Hang out, you say? Yes I do. My buddy and I walked up to the gate about 5 minutes before the game and were forced to buy the $10 tickets because the $5 tickets had already sold out. That's like a cover charge at a nightclub, and instead of going into a seizure from flashing lights, loud music, and ugly, ugly women, you get to drink good beer outside under the sun with some actual entertainment available, should you decide to glance at the field occasionally. I'd say about 1/4 of the people at the stadium were hanging out by the bars, paying zero attention to the game.
I guess I have one objection: I do not understand why the government is funding the clubbing scene.
Hang out, you say? Yes I do. My buddy and I walked up to the gate about 5 minutes before the game and were forced to buy the $10 tickets because the $5 tickets had already sold out.
I thought I read that there were ample opportunities outside the stadium to buy tickets for ultra cheap.

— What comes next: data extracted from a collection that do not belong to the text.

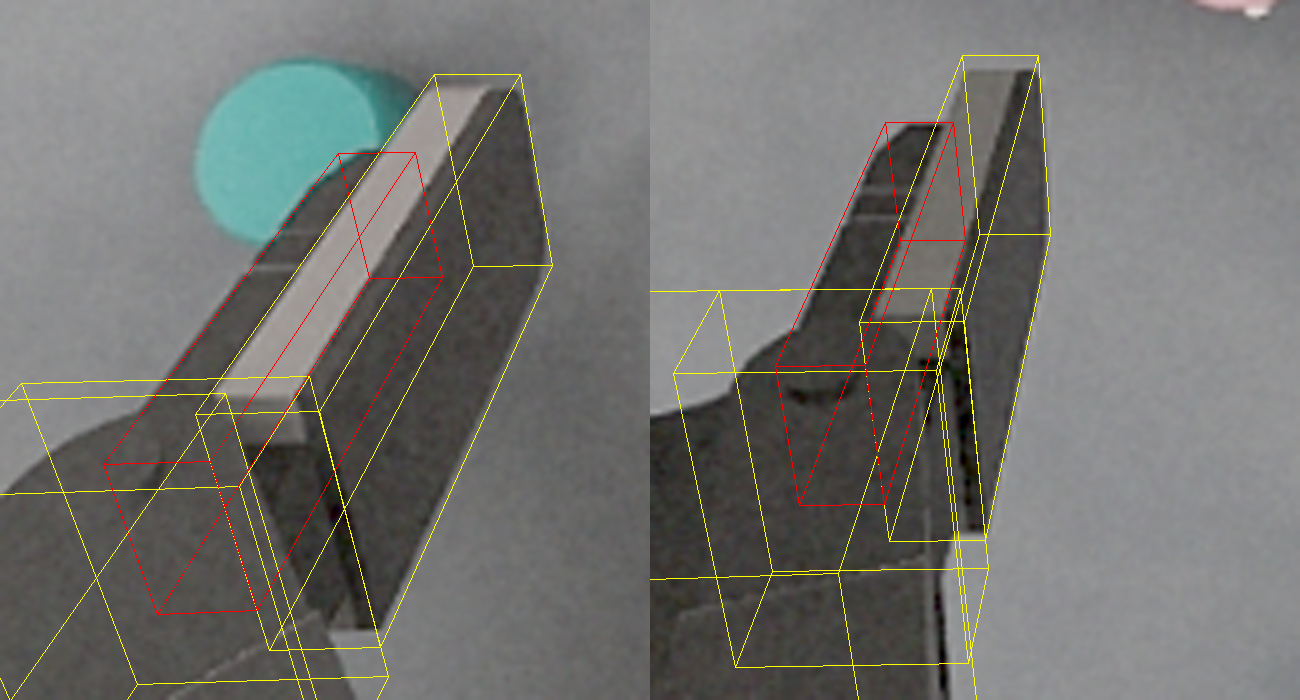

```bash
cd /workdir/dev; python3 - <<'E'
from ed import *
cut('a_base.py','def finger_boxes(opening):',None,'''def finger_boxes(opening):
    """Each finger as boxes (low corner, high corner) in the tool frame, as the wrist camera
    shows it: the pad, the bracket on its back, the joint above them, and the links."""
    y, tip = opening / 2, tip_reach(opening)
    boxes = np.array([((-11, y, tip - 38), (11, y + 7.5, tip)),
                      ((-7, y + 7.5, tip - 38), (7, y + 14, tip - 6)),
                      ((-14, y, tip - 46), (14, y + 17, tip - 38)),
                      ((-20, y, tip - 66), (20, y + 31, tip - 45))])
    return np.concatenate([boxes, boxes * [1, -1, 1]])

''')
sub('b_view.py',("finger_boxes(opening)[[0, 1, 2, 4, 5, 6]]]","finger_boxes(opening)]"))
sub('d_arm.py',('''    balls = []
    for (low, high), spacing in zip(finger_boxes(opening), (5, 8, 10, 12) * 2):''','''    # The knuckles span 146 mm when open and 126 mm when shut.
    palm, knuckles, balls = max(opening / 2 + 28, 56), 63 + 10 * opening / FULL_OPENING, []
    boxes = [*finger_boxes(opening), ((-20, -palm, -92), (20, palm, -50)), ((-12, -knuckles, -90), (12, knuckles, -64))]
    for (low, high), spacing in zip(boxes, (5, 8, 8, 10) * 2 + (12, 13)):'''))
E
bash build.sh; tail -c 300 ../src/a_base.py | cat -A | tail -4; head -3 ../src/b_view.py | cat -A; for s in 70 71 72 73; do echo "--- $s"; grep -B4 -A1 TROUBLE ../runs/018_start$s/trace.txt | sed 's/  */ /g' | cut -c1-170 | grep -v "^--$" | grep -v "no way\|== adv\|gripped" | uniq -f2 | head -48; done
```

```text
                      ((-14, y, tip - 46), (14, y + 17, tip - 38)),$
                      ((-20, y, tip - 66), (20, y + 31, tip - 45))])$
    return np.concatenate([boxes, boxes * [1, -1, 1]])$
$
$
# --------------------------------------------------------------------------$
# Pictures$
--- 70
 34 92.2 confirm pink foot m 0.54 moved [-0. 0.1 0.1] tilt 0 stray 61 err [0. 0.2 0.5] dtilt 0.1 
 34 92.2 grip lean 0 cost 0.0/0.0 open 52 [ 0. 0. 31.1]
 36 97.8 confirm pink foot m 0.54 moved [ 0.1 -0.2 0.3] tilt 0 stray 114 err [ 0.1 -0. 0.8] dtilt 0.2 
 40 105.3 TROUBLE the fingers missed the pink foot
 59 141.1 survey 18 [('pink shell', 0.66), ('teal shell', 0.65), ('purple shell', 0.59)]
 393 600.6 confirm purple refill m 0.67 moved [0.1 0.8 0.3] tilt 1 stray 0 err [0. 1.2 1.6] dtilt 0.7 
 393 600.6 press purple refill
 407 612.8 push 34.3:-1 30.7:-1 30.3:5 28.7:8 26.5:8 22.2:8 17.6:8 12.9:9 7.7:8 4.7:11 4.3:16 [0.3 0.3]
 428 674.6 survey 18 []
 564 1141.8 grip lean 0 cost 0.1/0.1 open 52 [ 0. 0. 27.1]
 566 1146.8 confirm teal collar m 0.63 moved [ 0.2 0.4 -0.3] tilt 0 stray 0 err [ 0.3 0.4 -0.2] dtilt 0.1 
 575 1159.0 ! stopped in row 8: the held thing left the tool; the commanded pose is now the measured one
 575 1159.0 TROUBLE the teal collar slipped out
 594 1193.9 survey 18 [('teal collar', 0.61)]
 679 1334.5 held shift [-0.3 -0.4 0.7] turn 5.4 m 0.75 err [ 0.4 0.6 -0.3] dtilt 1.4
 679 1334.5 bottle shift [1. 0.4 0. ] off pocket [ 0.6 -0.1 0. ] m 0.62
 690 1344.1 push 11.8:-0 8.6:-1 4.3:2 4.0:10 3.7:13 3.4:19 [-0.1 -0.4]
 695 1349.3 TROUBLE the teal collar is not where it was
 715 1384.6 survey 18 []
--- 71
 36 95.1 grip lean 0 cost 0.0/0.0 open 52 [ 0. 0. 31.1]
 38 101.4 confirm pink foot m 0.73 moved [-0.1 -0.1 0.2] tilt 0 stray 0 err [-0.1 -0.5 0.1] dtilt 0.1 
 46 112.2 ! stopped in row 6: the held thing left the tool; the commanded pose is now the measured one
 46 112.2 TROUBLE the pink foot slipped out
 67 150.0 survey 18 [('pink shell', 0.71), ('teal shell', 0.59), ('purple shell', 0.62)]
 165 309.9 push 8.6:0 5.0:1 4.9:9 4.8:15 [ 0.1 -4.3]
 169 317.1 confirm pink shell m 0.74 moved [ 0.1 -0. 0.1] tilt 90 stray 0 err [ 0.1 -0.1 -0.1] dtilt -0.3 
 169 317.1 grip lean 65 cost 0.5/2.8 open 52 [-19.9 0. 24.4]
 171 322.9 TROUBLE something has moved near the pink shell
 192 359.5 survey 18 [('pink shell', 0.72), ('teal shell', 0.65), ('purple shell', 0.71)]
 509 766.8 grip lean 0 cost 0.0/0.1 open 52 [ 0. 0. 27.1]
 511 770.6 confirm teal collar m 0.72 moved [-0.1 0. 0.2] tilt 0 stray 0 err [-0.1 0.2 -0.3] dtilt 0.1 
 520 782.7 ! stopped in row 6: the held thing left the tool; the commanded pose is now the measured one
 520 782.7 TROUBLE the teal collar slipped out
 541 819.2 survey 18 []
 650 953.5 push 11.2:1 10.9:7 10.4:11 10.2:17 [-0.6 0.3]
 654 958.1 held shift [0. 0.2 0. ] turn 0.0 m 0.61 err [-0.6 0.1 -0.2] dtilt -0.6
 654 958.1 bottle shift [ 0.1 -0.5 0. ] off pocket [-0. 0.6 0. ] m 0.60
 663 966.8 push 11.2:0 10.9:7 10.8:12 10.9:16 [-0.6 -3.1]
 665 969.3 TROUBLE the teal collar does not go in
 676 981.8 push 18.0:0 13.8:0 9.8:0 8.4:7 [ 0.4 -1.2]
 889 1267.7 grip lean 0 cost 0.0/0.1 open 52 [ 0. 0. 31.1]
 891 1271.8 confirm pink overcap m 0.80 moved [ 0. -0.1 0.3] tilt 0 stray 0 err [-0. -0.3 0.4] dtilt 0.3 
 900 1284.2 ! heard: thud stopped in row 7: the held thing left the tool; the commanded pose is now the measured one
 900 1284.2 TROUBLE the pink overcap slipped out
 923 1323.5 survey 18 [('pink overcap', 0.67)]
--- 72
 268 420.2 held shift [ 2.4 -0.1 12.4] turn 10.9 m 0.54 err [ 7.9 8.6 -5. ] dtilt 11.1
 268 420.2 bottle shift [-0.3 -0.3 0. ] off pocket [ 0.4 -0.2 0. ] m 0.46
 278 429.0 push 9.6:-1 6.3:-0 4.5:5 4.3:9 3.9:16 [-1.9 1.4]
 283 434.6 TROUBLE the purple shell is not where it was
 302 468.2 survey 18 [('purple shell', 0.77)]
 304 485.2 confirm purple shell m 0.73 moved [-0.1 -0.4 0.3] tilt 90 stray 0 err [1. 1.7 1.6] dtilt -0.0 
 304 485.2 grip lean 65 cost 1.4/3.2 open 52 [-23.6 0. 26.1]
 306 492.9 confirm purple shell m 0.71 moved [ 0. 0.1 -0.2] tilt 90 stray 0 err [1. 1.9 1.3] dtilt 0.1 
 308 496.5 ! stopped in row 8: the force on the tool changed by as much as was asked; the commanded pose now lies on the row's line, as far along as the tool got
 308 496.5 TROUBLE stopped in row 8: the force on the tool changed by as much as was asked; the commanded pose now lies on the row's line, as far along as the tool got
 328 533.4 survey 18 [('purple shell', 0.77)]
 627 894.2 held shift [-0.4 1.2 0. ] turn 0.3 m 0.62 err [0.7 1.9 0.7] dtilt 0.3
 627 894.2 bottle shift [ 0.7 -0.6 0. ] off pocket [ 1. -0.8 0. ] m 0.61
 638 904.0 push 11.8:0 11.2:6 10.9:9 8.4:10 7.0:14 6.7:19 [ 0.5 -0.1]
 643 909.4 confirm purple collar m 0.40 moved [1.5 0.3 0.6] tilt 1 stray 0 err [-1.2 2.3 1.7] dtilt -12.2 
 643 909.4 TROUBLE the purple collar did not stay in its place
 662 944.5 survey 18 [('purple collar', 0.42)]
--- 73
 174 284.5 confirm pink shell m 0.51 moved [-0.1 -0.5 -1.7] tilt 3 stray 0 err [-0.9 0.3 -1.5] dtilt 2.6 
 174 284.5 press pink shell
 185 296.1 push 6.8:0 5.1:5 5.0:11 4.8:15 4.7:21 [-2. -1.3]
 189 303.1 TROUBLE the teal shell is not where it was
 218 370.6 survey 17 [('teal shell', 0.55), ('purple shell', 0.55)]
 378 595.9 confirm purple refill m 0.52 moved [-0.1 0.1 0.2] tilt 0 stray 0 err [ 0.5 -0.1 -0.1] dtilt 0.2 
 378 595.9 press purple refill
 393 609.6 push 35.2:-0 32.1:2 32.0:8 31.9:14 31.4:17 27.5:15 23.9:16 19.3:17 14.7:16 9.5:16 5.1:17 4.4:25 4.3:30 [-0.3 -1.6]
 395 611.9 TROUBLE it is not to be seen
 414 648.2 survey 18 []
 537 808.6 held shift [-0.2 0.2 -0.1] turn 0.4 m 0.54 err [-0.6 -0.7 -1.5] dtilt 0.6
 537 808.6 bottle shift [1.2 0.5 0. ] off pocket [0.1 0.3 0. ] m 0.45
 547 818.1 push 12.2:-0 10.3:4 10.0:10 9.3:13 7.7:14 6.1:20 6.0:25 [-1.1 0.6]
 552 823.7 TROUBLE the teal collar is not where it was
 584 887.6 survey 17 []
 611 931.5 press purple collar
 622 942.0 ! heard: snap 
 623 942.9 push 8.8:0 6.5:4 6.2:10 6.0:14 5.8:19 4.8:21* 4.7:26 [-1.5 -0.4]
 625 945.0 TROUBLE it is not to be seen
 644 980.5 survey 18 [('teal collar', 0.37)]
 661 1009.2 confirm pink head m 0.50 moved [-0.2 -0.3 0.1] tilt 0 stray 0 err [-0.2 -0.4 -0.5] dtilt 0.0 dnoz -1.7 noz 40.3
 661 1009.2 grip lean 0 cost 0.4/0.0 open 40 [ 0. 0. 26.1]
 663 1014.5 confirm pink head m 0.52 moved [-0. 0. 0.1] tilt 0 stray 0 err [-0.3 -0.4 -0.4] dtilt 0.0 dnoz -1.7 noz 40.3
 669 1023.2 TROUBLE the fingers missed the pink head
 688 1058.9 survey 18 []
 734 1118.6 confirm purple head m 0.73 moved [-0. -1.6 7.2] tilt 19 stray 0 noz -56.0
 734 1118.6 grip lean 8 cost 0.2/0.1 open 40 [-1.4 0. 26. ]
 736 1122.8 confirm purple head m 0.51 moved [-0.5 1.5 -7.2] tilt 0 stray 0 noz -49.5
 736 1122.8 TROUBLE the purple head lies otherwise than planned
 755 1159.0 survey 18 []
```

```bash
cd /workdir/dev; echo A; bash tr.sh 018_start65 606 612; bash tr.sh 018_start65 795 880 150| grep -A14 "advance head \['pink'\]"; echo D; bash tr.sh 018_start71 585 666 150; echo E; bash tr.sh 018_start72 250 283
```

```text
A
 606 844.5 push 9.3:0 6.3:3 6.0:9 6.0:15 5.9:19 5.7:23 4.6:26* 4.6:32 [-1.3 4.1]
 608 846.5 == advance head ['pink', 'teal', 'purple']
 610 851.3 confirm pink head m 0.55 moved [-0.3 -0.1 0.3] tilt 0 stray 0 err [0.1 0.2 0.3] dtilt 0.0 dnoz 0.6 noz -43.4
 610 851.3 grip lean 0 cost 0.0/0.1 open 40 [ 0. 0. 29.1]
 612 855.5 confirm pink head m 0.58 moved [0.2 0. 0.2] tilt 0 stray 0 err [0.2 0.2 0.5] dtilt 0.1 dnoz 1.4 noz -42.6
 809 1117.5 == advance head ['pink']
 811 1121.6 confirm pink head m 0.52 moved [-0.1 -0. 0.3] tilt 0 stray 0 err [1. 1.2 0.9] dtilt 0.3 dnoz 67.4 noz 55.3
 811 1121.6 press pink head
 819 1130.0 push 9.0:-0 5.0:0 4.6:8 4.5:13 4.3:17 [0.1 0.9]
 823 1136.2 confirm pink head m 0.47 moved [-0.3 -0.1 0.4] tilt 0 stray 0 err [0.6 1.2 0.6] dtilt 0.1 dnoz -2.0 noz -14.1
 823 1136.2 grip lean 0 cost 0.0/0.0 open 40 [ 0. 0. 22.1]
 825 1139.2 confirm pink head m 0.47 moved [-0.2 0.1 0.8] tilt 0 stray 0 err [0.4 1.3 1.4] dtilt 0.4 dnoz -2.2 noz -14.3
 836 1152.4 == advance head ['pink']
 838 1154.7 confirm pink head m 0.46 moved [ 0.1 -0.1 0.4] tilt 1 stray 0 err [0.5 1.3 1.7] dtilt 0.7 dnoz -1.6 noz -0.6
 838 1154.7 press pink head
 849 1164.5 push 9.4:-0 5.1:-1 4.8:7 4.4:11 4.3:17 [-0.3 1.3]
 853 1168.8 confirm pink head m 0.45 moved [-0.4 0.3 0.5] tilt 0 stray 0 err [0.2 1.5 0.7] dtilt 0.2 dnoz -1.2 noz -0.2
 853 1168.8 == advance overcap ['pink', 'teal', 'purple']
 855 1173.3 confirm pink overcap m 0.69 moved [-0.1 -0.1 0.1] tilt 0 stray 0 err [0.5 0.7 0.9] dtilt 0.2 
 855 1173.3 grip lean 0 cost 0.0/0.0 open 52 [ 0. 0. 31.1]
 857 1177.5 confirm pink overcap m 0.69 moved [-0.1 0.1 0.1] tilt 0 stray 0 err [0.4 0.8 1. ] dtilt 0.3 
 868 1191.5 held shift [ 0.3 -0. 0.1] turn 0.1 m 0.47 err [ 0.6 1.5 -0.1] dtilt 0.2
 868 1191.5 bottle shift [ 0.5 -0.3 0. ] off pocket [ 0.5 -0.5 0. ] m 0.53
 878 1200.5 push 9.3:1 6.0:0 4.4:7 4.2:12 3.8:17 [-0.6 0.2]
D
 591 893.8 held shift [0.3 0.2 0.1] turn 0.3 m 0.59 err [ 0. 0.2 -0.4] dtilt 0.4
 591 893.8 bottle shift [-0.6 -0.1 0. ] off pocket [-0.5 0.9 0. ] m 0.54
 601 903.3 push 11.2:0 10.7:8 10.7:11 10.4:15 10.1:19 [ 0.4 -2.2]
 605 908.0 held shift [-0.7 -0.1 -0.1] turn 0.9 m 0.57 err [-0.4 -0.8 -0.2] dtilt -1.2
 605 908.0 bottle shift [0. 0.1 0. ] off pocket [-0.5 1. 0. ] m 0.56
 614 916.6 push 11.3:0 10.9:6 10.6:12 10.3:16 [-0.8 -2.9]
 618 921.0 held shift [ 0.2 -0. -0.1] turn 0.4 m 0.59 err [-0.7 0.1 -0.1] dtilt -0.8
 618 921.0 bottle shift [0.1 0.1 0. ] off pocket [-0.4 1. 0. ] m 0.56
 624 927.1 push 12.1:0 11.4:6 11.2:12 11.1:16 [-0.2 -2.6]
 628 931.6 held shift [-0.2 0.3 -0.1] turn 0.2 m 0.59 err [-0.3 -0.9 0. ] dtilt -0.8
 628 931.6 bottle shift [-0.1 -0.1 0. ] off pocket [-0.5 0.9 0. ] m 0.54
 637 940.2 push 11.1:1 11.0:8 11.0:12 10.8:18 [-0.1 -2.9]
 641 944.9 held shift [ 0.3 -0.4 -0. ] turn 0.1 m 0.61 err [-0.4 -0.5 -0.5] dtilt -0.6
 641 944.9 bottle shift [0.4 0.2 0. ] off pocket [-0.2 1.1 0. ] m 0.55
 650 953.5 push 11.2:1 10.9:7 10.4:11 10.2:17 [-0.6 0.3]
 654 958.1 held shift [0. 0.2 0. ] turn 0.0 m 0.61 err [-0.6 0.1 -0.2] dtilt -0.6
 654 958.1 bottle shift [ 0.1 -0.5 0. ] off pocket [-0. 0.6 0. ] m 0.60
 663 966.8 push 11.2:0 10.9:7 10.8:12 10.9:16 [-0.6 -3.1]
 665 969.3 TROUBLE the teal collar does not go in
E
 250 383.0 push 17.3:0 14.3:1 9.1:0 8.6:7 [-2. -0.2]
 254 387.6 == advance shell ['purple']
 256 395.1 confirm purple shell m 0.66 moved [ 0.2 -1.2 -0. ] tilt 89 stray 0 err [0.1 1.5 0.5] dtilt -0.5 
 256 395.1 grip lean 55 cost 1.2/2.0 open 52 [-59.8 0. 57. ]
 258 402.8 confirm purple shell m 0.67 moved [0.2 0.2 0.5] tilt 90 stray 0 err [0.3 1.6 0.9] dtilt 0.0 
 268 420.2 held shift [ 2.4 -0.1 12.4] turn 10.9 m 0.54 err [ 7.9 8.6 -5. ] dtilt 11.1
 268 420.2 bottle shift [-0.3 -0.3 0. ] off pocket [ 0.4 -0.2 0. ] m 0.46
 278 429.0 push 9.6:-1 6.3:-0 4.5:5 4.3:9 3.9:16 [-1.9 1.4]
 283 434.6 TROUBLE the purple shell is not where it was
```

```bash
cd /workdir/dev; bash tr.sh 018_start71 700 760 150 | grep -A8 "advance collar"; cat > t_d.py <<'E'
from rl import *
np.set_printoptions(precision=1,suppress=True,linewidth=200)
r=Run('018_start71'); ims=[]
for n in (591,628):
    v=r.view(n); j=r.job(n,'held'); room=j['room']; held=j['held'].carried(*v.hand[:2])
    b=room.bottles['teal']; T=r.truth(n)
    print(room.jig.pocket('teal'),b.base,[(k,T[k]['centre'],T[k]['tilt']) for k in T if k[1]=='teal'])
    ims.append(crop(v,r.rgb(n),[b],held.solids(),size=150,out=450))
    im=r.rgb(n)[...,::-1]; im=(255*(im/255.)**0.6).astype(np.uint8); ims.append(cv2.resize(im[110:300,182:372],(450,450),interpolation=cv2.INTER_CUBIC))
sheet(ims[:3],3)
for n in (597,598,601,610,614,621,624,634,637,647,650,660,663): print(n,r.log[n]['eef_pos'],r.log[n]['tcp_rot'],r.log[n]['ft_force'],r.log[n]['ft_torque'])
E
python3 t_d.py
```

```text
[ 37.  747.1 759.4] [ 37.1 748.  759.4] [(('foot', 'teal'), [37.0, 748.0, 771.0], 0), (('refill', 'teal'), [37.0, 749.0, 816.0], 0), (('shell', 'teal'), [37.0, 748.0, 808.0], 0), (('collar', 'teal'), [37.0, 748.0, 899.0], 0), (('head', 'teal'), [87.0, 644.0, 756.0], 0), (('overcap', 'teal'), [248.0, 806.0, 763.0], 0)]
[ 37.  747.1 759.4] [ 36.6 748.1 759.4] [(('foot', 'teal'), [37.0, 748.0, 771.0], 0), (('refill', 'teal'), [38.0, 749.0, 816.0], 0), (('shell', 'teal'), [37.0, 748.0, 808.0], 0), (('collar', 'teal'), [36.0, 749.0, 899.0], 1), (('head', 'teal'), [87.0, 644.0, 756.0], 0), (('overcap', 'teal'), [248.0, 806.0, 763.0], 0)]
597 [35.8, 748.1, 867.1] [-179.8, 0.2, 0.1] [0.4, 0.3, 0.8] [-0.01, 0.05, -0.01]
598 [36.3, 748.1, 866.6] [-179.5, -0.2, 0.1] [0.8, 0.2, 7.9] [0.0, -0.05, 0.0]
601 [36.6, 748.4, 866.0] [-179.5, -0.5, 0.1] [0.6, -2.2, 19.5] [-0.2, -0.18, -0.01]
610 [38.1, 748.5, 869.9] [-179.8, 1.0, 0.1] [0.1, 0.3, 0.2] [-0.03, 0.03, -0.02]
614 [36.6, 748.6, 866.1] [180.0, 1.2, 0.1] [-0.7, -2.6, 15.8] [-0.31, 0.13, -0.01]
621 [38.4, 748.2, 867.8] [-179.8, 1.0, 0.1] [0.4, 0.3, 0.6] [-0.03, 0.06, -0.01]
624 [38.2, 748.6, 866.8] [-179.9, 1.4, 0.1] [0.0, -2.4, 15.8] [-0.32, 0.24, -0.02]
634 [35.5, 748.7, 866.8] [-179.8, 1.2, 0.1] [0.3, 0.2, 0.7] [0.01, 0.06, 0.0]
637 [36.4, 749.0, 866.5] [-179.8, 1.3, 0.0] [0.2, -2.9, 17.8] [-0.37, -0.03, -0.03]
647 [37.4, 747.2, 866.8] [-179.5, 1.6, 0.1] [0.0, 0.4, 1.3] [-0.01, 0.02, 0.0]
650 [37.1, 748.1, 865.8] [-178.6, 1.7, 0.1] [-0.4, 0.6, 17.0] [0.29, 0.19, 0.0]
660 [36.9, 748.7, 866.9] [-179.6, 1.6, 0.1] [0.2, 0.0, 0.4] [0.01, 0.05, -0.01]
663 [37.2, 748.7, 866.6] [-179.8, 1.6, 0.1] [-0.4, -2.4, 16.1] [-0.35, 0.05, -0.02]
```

I have one friend who still ponies up for Nats tickets, but the other baseball lovers I know still trek up to Camden Yards, and the guys who just want the occasional fun night at a game go to one of the minor-league teams around here, such as the Bowie BaySox--the tickets and beers are far cheaper, and the stadium smaller and friendlier.
Naga,
My IT overlords won't let me on YouTube. Still, I have no objection whatsoever your claim that wheelchair rugby is better than baseball. Attaching any level of "awesome" to either stretches the term, though.
Let's go with "neat". As in:
"Ted Turner gave us CNN."
"Awesome!"
"And TNT."
"Neat."
Out of curiousity, can anyone think of a single instance of a road that is paved too well and too often? I mean, anywhere in the US?
TNT was best when it had Joe Bob Briggs hosting MonsterVision. After that, not so much.
I don't miss Turner South so much, but I do miss Junkin'. Damn, that was a good show.
Agreed FrBunny. Honestly, I don't know why I argue with you. I must need counseling or something. 😉
> Out of curiousity, can anyone think of a single instance of a road that is paved too well and too often? I mean, anywhere in the US?
Sure. The Road to Hell.
I must be dense, but since when has a shitty baseball team been a necessary part of infrastructure that only the government can take care of?
Only 5 of the 30 MLB teams don't have publicly funded stadiums. The only two of those built within the past half century are Busch Stadium and Turner Field. That's just kinda interesting.
I like baseball plenty, but I would rather have half way decent roads that don't jar my fillings loose every time I go to the grocery store instead of a baseball team with state-of-the-art stadium.
Nats Park hasn't nailed down a corporate sponsor yet. Might I suggest Tootsie Pops, cause, just like DC's team, "they last."
Kevin
Apply this statement to government and taxation in its entirety, and I'm sold.
The mascot's name is "Screech", and according to his Wikipedia page:
A nine-year-old fourth grade student in Washington, Glenda Gutierrez, designed the mascot and won a contest sponsored by the team, explaining that it was "strong and eats almost everything."
Sounds like a perfect mascot for the home of our federal government.
That mascot looks like something you meet at a support group for men with testicular cancer.